01 December 2010

What's a Petaflop?

Wired magazine has a good description of a petaflop computer.

That description is slightly dated, and is a high-end custom machine.  Modern, cheaper, computers would typically be built from a motherboard containing two sockets.  Each socket would contain an 8-core (16 thread) processor with 4 channels of DDR3 ram.  Thus a motherboard supports 32 threads, up to 256GB of ram, and up to 68GB/sec of memory bandwidth.

The motherboards are organized into refrigerator-sized cabinets containing about 40 motherboards (plus disk drives).  About 256 of these cabinets are connected together with a high-speed network to provide a 10,000 motherboard computing cluster.  This cluster has up to 2.5PB of ram and 680TB/sec of main memory bandwidth.  There are only 20,000 processor sockets instead of 180,000 in the Jaguar, but each socket has twice the cores, four times the threads, a 50% higher clock rate, and various tweaks to provide comparable processing power.


Whether or not you can actually get a useful petaflop out of a machine like the Jaguar is questionable.  Each flop would be accessing 4 bits of memory.  Or you would be using 8 operations per 32-bit memory read.  This assumes the memory bus can be saturated, and you aren't writing to main memory.

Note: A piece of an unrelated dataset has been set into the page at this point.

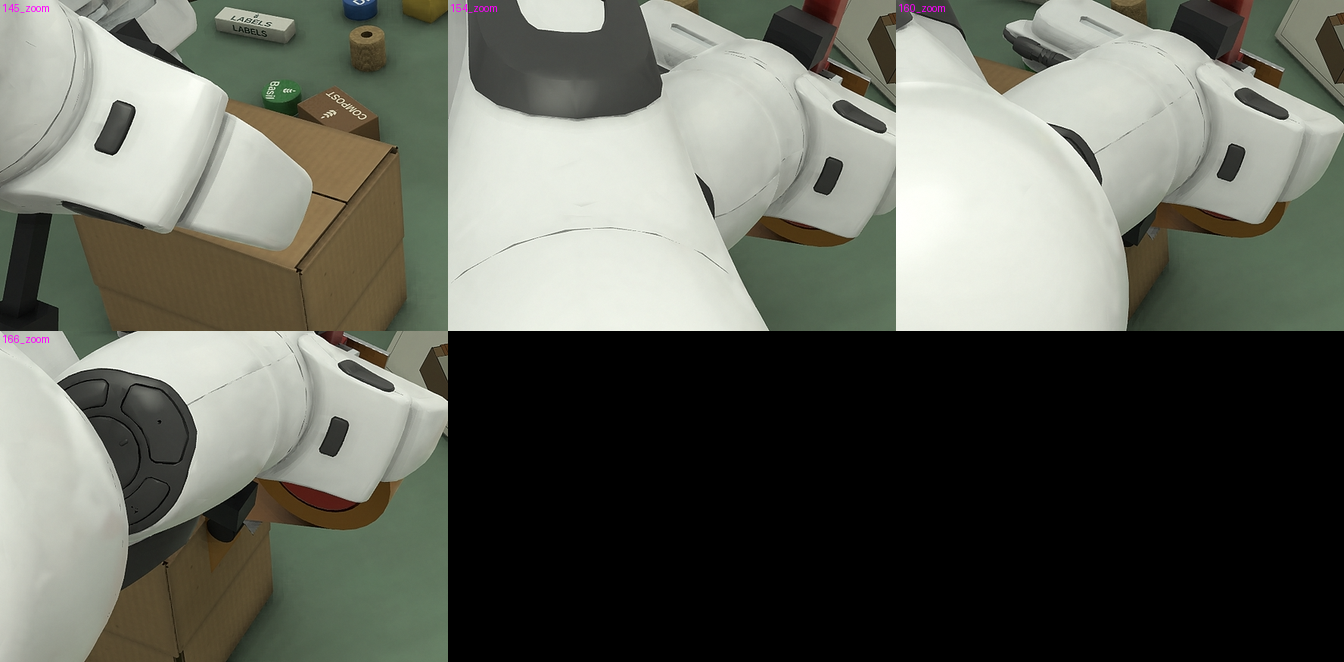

A more typical application might want to read a 32-bit word from memory, operate on it, and write the result back to memory.  A write operation requires both a memory read (to load the cache line that will be written to, but never read) and a memory write.  And it's difficult to saturate the memory bus.  Various conflicts in the controller and on the bus will limit the obtainable bandwidth.  


In practice, then, a typical modern motherboard would operate at about 2.8G memflops (memory accessing floating point operations per second).  The entire cluster would operate at about 28T memflops.